Вновь интуиция не подвела меня. То, о чем я размышлял несколько часов назад, оказалось правдой: Равелин действительно собирался устраивать резню в наших землях, натравливая одних на других.

— Как же Нису и ты оказались в Ирайе?

— Нису Симеона здесь нет, — сказал Гриф. — Он в Ликантии, готовит поход против Ориссы. Да он и не был в Ирайе. Когда у тебя такой хозяин, как принц, человеку нет нужды появляться здесь во плоти, чтобы поцеловать его кольцо. Симеон служит у него… Ну, точно не знаю, не спим мы с ним, чтобы он делился со мною секретами… Служит достаточно давно, как мне кажется. Я сам обнаружил, что они действуют заодно, три месяца назад. А как я сюда попал? — Гриф, казалось, на мгновение встревожился. — Не будем об этом говорить.

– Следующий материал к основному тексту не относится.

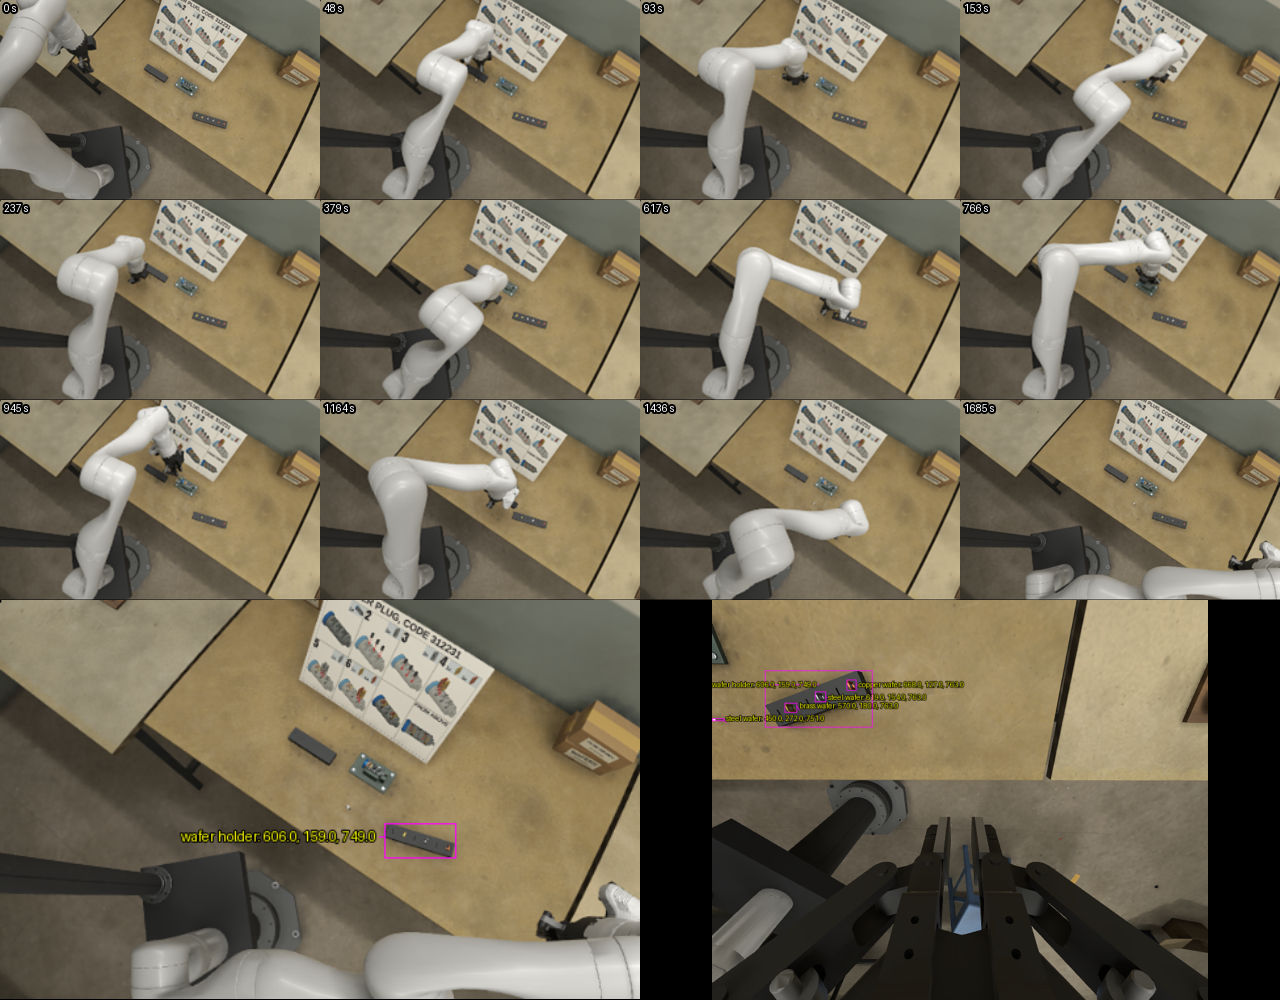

Симеон приказал мне служить тому человеку, которого увижу, как только очнусь. Наложил заклинание, и в следующее мгновение я оказался тут, в этом восьмистенном замке принца, за городом. Никто мне ничем не угрожал и не принуждал повиноваться. Я понял, что принц Равелин обладает реальной властью. И то, что он просит меня сделать, я делаю с удовольствием, а вовсе не из корысти.

Он встал и прошелся по подвалу. В помещении располагались различные орудия пыток: веревки, блоки, плети, огонь, вода и тому подобное. Он стал выбирать в раздумье.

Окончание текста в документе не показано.